Camille Francois, Sylvie Delacroix, and Julia Reinhardt are examining how to design AI with privacy, transparency, and well-being as key considerations


AI is becoming more and more pervasive in our online, and offline, lives. It curates our news, recommends what we watch and who we date, and determines whether or not we qualify for that bank loan.

Mozilla is fighting for AI designed with privacy, transparency, and well-being in mind — but we can’t do it alone.

So today, Mozilla is welcoming three new fellows on the front lines of making AI more trustworthy. These Fellows join Mozilla’s existing 2020 cohort of Fellows. They will focus on self-driven research and projects, but also collaborate with other Fellows, Mozilla staff, and allies across the internet health movement.

Meet our newest Fellows:

Professor Sylvie Delacroix

Professor Sylvie Delacroix | Birmingham, UK

Sylvie’s work sits at the intersection of law and ethics, with a particular interest in data and machine ethics.
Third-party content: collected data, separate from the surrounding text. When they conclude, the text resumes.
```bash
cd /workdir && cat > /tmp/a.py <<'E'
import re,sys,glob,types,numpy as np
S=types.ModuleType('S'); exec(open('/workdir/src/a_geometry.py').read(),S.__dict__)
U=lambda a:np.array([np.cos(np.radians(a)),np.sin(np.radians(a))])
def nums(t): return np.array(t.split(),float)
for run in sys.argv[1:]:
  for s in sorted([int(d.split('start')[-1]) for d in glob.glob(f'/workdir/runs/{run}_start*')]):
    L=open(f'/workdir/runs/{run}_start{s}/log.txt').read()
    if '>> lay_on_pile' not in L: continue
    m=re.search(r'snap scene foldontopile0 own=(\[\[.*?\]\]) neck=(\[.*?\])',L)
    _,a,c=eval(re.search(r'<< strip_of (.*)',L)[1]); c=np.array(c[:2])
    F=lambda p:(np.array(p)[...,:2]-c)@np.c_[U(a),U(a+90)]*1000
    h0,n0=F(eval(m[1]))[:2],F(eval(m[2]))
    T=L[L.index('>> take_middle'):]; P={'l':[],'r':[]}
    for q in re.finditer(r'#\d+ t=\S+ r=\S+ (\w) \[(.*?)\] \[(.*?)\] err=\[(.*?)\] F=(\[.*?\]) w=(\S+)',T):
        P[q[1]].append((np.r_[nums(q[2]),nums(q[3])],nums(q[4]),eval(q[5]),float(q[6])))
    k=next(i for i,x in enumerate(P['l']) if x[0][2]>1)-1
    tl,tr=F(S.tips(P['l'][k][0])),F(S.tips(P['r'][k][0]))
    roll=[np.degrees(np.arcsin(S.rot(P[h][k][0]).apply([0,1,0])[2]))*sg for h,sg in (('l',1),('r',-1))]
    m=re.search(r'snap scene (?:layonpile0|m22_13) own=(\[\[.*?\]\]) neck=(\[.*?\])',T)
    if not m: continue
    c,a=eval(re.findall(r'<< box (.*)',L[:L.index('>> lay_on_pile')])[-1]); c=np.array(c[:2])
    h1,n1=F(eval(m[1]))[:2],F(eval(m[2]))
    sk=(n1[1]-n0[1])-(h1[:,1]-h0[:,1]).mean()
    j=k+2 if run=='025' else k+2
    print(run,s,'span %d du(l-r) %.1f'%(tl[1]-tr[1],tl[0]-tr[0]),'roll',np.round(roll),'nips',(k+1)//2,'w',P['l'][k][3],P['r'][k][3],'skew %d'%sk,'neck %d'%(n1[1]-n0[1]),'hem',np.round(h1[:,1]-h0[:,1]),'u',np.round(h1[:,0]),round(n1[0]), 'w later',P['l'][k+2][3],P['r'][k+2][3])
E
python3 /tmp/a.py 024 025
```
As a Mozilla Fellow, her research will focus on the design of computer systems meant for morally-loaded contexts.

"My work seeks to reverse the current top-down, fire-brigade approach to data governance,” Sylvie says. “Instead of seeking to minimise the increasingly-evident yet poorly-understood harms that result from the systematic collection of personal data, its aim is to build a ‘people empowering’ toolkit.”

Sylvie is also considering the potential inherent in “bottom-up” Data Trusts as a mechanism to address power imbalances between data-subjects and data-controllers. (See https://datatrusts.uk/ for an overview.) Sylvie recently served on the Public Policy Commission on the use of algorithms in the justice system . She is also a Fellow of the Alan Turing Institute.

Camille François

Camille François | New York City, U.S.

Camille works on cyber conflict and digital rights online, and was previously a 2018-19 Mozilla Fellow. She is rejoining Mozilla to focus on an Algorithmic Vulnerability Bounty project, which explores what can be learned from cybersecurity bug bounty models and applied to the discovery and mitigation of algorithmic biases and harms. Camille will also apply her expertise on state-sponsored disinformation campaigns to the U.S. elections, looking at current product features set up to accompany users who have been targeted by governments online.

Camille is also the Chief Innovation Officer atGraphika, where she leads the company’s work to detect and mitigate disinformation, media manipulation, and harassment. She was previously the Principal Researcher at Jigsaw, an innovation unit at Google that builds technology to address global security challenges and protect vulnerable users. Camille has advised governments and parliamentary committees on both sides of the Atlantic on policy issues related to cybersecurity and digital rights. She served as a special advisor to the Chief Technology Officer of France in the Prime Minister’s office, working on France’s first Open Government roadmap.

Julia Reinhardt

Julia Reinhardt | San Francisco, U.S.

Julia is a tech policy consultant and privacy professional. As a Mozilla Fellow, she will assess opportunities and limitations of European approaches on Trustworthy AI in Silicon Valley, and their potential for U.S. businesses and advocacy.

In her first career as a German diplomat, Julia worked in EU negotiations on GDPR and on outreach and communication for Germany in the Western U.S. Inspired by the Silicon Valley tech and policy network she built over the years and her understanding of EU policy-making, she has been consulting tech companies and non-profits in the Bay Area on European tech regulation for four years now.